At the heart of the dispute is the function of Alaska Native corporations, which were established by the Alaska Native Claims Settlement Act of 1971 and are uniquely Alaska institution. They own land and mineral rights and operate business enterprises around the world. Their ranks include some of the biggest Alaska-based companies, both in terms of revenue and private-sector employment.

The corporations are entirely separate from Alaska’s more than 200 federally recognized tribal governments. But in this case, their supporters argued, the corporations have some special duties and functions that establish them as tribal partners.

Among the supporters is the Alaska Federation of Natives, the state’s largest Native organization. In a statement, AFN praised the ruling.

“Alaska has a unique history of tribal self-governance and Native self-determination,” said AFN President Julie Kitka, said in the statement. “Our people have never understood these concepts to be mutually exclusive.

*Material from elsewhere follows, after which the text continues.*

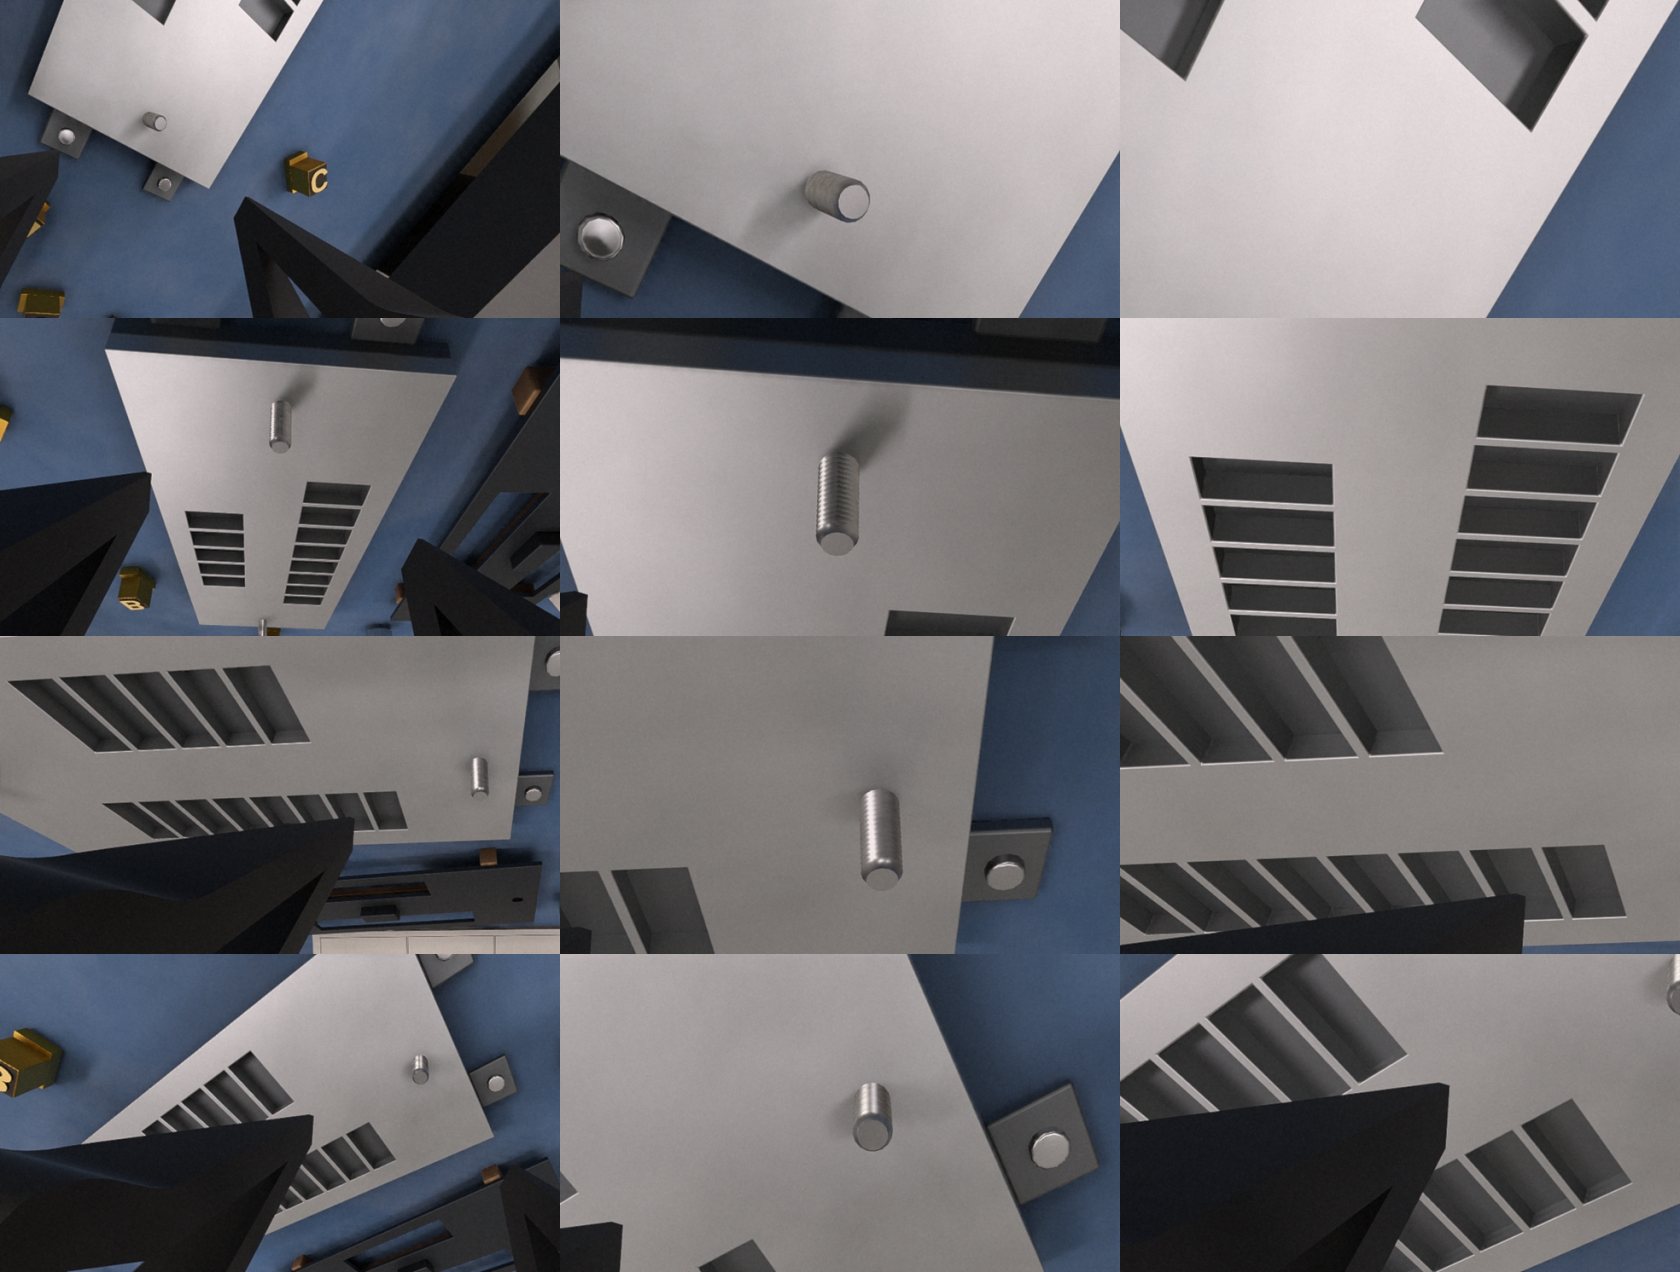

Alaska Natives are pleased Judge Mehta reached the same conclusion, particularly during the COVID-19 global health pandemic.”

AFN had formally weighed in on behalf of the corporations in an amicus brief filed on June 4. In that brief, AFN described “a history of Alaska Native self-governing efforts that drastically differs from most of the American Indian experience in the Lower 48.” The result, the amicus brief said, is “is a complex web that spreads responsibilities for the welfare of Alaska Natives over multiple Native entities, including ANCs, rather than concentrating those responsibilities solely in Sovereign Tribes.”

Denial of CARES Act tribal funding to Native corporations “would knock one more leg out from under the table of an Alaskan tribal ecosystem that is so different from that in the Lower 48 States and that depends entirely on close coordination of work among the ANCs, the 12 Native Regional Consortia, and the Sovereign Tribes,” the June 4 brief said.

In a statement, Kim Reitmeier, executive director of the ANCSA Regional Association, welcomed the ruling affirming the “right to receive much-needed funding” from the CARES Act. “This disaster assistance will provide immediate support to Alaska’s rural communities suffering from COVID-19 and help repair the economic damage caused by the pandemic,” Reitmeier said in the statement. “In addition to granting the funding, the Court’s decision also reaffirms our status as ‘Indians’ under the Indian Self Determination and Education Assistance Act, and as defined by the Alaska Native Claims Settlement Act that was signed into law nearly 50 years ago.  Alaska Native Corporations are proud of the cultural and tribal identities that define us, and we work tirelessly to support tens of thousands of Alaska Natives every day.”

Also praising the ruling was Alaska’s three-member Republican Congressional delegation. In a statement, the delegation said the intent when the CARES Act was passed was that Alaska Native corporations would be included as recipients for tribal aid.

But Mike Williams Sr., chief of the Akiak Native Community, one of the Alaska tribal plaintiffs, used Facebook to post a terse criticism of Mehta’s ruling.

“He did not stick to the principles. 180 Degree turn. Terrible,” Williams’ post said.

(This story was updated with the addition of comments from Kim Reitmeier of the ANCSA Regional Association.)